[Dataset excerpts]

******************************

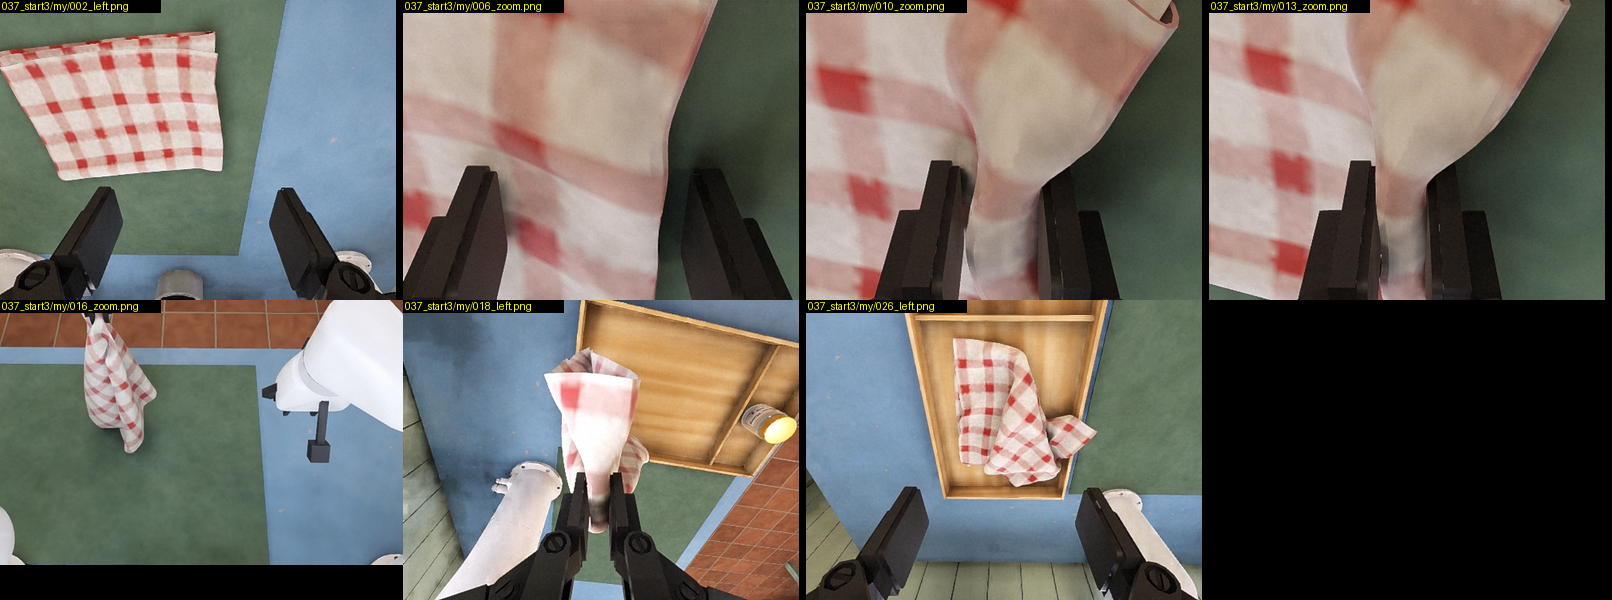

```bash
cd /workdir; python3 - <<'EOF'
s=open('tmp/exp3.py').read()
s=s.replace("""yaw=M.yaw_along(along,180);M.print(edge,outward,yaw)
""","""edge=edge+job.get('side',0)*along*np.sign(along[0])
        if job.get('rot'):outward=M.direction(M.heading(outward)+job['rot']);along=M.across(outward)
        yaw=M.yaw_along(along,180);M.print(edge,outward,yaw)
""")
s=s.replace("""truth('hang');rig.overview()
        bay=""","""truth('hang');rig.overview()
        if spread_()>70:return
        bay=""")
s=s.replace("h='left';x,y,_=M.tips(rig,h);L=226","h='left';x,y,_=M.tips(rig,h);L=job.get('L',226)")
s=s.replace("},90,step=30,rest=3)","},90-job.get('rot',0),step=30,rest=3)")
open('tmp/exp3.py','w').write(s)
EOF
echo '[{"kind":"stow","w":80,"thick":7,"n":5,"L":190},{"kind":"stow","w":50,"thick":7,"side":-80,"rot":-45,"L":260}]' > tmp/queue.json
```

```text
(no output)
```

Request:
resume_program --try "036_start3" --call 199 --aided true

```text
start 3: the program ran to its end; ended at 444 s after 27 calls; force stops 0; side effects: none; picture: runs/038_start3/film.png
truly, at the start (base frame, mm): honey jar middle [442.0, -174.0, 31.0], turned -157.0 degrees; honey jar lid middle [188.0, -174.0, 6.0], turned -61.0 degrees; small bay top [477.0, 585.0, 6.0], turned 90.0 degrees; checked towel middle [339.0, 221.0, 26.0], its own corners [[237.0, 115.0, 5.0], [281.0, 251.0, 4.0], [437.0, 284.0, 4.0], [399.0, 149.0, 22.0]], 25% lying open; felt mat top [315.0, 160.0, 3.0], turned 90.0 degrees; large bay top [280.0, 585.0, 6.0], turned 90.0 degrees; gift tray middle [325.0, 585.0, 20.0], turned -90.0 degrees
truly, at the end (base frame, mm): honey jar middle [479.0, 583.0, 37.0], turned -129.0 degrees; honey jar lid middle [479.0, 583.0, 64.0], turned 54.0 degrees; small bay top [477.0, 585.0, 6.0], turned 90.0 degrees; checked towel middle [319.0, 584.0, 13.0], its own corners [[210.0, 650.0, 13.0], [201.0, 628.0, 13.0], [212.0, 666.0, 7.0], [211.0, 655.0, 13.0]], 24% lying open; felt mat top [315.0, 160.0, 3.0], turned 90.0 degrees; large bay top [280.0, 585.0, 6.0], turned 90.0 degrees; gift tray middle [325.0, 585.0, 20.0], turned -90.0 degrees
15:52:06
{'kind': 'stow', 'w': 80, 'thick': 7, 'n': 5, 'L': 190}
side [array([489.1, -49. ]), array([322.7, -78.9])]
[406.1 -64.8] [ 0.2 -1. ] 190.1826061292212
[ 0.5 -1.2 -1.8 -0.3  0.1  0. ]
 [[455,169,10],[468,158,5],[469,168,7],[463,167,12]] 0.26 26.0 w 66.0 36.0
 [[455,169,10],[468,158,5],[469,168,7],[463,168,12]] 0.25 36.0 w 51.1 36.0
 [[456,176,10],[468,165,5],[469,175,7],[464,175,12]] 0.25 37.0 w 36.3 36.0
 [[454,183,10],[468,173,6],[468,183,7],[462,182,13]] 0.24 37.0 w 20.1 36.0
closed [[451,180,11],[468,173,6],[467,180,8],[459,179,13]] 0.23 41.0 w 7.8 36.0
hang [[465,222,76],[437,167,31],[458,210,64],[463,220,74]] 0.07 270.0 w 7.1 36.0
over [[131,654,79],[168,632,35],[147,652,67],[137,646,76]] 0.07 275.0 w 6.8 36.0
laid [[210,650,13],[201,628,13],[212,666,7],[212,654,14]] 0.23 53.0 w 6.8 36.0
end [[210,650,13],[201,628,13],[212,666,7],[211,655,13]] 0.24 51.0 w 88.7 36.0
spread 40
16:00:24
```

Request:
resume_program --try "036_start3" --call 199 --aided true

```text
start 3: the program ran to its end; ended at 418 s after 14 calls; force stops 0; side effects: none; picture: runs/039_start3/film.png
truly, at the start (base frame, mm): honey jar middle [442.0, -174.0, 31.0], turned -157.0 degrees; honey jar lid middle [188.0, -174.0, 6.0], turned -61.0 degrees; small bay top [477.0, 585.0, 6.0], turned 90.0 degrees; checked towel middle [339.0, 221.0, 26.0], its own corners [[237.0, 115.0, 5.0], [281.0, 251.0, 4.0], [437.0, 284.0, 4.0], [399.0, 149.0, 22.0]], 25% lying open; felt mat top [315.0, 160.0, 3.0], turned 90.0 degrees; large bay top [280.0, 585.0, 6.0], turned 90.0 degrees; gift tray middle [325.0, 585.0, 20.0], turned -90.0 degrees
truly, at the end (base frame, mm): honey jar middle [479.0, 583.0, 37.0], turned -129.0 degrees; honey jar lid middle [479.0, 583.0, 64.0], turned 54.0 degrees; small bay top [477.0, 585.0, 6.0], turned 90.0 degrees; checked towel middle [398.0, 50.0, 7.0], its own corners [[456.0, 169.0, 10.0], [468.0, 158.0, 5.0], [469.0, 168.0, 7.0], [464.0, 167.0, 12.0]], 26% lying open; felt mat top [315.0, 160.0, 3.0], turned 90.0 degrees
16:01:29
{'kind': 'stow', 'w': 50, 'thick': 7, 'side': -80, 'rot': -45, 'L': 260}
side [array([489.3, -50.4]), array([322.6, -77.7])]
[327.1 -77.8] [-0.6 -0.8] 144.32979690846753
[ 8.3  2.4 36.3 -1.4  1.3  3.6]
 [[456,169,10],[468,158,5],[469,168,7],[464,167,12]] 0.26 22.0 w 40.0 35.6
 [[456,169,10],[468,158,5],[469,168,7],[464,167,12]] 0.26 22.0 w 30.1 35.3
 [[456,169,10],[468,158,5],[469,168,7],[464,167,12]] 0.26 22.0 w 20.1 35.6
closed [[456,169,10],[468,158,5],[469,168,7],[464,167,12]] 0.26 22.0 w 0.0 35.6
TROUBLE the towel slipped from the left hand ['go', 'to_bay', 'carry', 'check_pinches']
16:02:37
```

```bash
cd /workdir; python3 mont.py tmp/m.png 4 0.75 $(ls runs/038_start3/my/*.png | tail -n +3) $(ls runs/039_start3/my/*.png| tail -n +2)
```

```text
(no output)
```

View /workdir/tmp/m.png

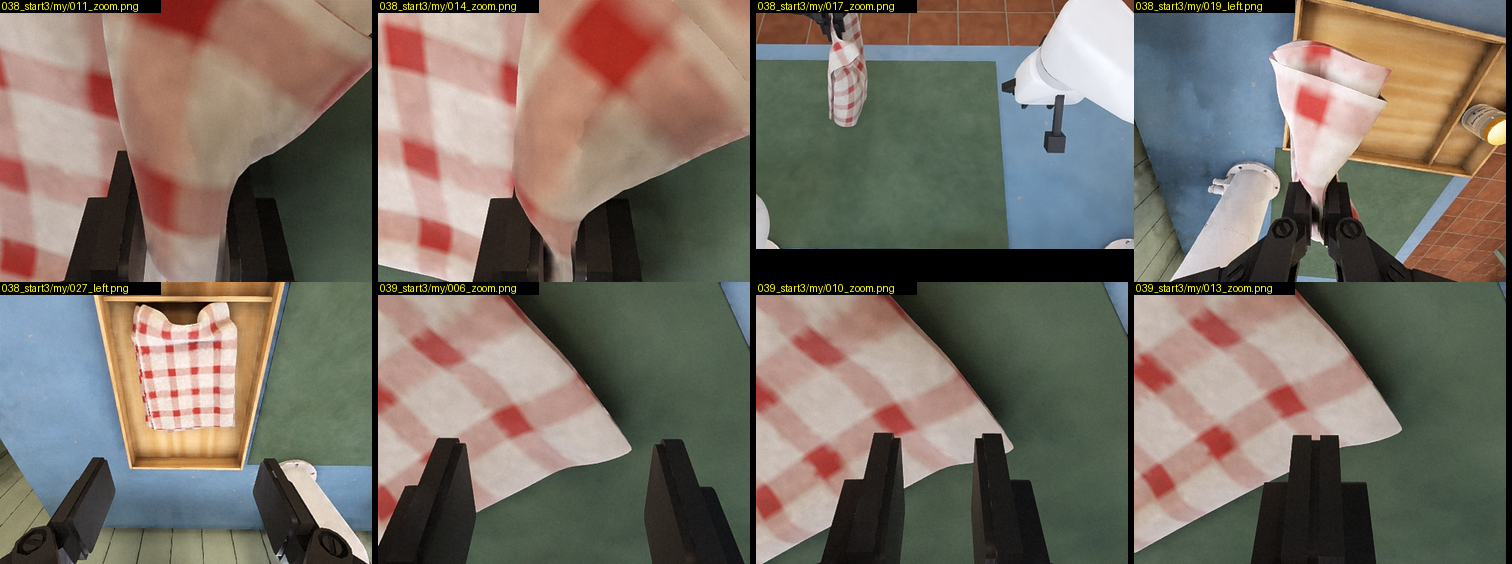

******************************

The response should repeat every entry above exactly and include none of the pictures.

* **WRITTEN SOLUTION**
```bash
cd /workdir; python3 - <<'EOF'
s=open('tmp/exp3.py').read()
s=s.replace("""yaw=M.yaw_along(along,180);M.print(edge,outward,yaw)
""","""edge=edge+job.get('side',0)*along*np.sign(along[0])
        if job.get('rot'):outward=M.direction(M.heading(outward)+job['rot']);along=M.across(outward)
        yaw=M.yaw_along(along,180);M.print(edge,outward,yaw)
""")
s=s.replace("""truth('hang');rig.overview()
        bay=""","""truth('hang');rig.overview()
        if spread_()>70:return
        bay=""")
s=s.replace("h='left';x,y,_=M.tips(rig,h);L=226","h='left';x,y,_=M.tips(rig,h);L=job.get('L',226)")
s=s.replace("},90,step=30,rest=3)","},90-job.get('rot',0),step=30,rest=3)")
open('tmp/exp3.py','w').write(s)
EOF
echo '[{"kind":"stow","w":80,"thick":7,"n":5,"L":190},{"kind":"stow","w":50,"thick":7,"side":-80,"rot":-45,"L":260}]' > tmp/queue.json
```

```text
(no output)
```

Request:
resume_program --try "036_start3" --call 199 --aided true

```text
start 3: the program ran to its end; ended at 444 s after 27 calls; force stops 0; side effects: none; picture: runs/038_start3/film.png
truly, at the start (base frame, mm): honey jar middle [442.0, -174.0, 31.0], turned -157.0 degrees; honey jar lid middle [188.0, -174.0, 6.0], turned -61.0 degrees; small bay top [477.0, 585.0, 6.0], turned 90.0 degrees; checked towel middle [339.0, 221.0, 26.0], its own corners [[237.0, 115.0, 5.0], [281.0, 251.0, 4.0], [437.0, 284.0, 4.0], [399.0, 149.0, 22.0]], 25% lying open; felt mat top [315.0, 160.0, 3.0], turned 90.0 degrees; large bay top [280.0, 585.0, 6.0], turned 90.0 degrees; gift tray middle [325.0, 585.0, 20.0], turned -90.0 degrees
truly, at the end (base frame, mm): honey jar middle [479.0, 583.0, 37.0], turned -129.0 degrees; honey jar lid middle [479.0, 583.0, 64.0], turned 54.0 degrees; small bay top [477.0, 585.0, 6.0], turned 90.0 degrees; checked towel middle [319.0, 584.0, 13.0], its own corners [[210.0, 650.0, 13.0], [201.0, 628.0, 13.0], [212.0, 666.0, 7.0], [211.0, 655.0, 13.0]], 24% lying open; felt mat top [315.0, 160.0, 3.0], turned 90.0 degrees; large bay top [280.0, 585.0, 6.0], turned 90.0 degrees; gift tray middle [325.0, 585.0, 20.0], turned -90.0 degrees
15:52:06
{'kind': 'stow', 'w': 80, 'thick': 7, 'n': 5, 'L': 190}
side [array([489.1, -49. ]), array([322.7, -78.9])]
[406.1 -64.8] [ 0.2 -1. ] 190.1826061292212
[ 0.5 -1.2 -1.8 -0.3  0.1  0. ]
 [[455,169,10],[468,158,5],[469,168,7],[463,167,12]] 0.26 26.0 w 66.0 36.0
 [[455,169,10],[468,158,5],[469,168,7],[463,168,12]] 0.25 36.0 w 51.1 36.0
 [[456,176,10],[468,165,5],[469,175,7],[464,175,12]] 0.25 37.0 w 36.3 36.0
 [[454,183,10],[468,173,6],[468,183,7],[462,182,13]] 0.24 37.0 w 20.1 36.0
closed [[451,180,11],[468,173,6],[467,180,8],[459,179,13]] 0.23 41.0 w 7.8 36.0
hang [[465,222,76],[437,167,31],[458,210,64],[463,220,74]] 0.07 270.0 w 7.1 36.0
over [[131,654,79],[168,632,35],[147,652,67],[137,646,76]] 0.07 275.0 w 6.8 36.0
laid [[210,650,13],[201,628,13],[212,666,7],[212,654,14]] 0.23 53.0 w 6.8 36.0
end [[210,650,13],[201,628,13],[212,666,7],[211,655,13]] 0.24 51.0 w 88.7 36.0
spread 40
16:00:24
```

Request:
resume_program --try "036_start3" --call 199 --aided true

```text
start 3: the program ran to its end; ended at 418 s after 14 calls; force stops 0; side effects: none; picture: runs/039_start3/film.png
truly, at the start (base frame, mm): honey jar middle [442.0, -174.0, 31.0], turned -157.0 degrees; honey jar lid middle [188.0, -174.0, 6.0], turned -61.0 degrees; small bay top [477.0, 585.0, 6.0], turned 90.0 degrees; checked towel middle [339.0, 221.0, 26.0], its own corners [[237.0, 115.0, 5.0], [281.0, 251.0, 4.0], [437.0, 284.0, 4.0], [399.0, 149.0, 22.0]], 25% lying open; felt mat top [315.0, 160.0, 3.0], turned 90.0 degrees; large bay top [280.0, 585.0, 6.0], turned 90.0 degrees; gift tray middle [325.0, 585.0, 20.0], turned -90.0 degrees
truly, at the end (base frame, mm): honey jar middle [479.0, 583.0, 37.0], turned -129.0 degrees; honey jar lid middle [479.0, 583.0, 64.0], turned 54.0 degrees; small bay top [477.0, 585.0, 6.0], turned 90.0 degrees; checked towel middle [398.0, 50.0, 7.0], its own corners [[456.0, 169.0, 10.0], [468.0, 158.0, 5.0], [469.0, 168.0, 7.0], [464.0, 167.0, 12.0]], 26% lying open; felt mat top [315.0, 160.0, 3.0], turned 90.0 degrees
16:01:29
{'kind': 'stow', 'w': 50, 'thick': 7, 'side': -80, 'rot': -45, 'L': 260}
side [array([489.3, -50.4]), array([322.6, -77.7])]
[327.1 -77.8] [-0.6 -0.8] 144.32979690846753
[ 8.3  2.4 36.3 -1.4  1.3  3.6]
 [[456,169,10],[468,158,5],[469,168,7],[464,167,12]] 0.26 22.0 w 40.0 35.6
 [[456,169,10],[468,158,5],[469,168,7],[464,167,12]] 0.26 22.0 w 30.1 35.3
 [[456,169,10],[468,158,5],[469,168,7],[464,167,12]] 0.26 22.0 w 20.1 35.6
closed [[456,169,10],[468,158,5],[469,168,7],[464,167,12]] 0.26 22.0 w 0.0 35.6
TROUBLE the towel slipped from the left hand ['go', 'to_bay', 'carry', 'check_pinches']
16:02:37
```

```bash
cd /workdir; python3 mont.py tmp/m.png 4 0.75 $(ls runs/038_start3/my/*.png | tail -n +3) $(ls runs/039_start3/my/*.png| tail -n +2)
```

```text
(no output)
```

View /workdir/tmp/m.png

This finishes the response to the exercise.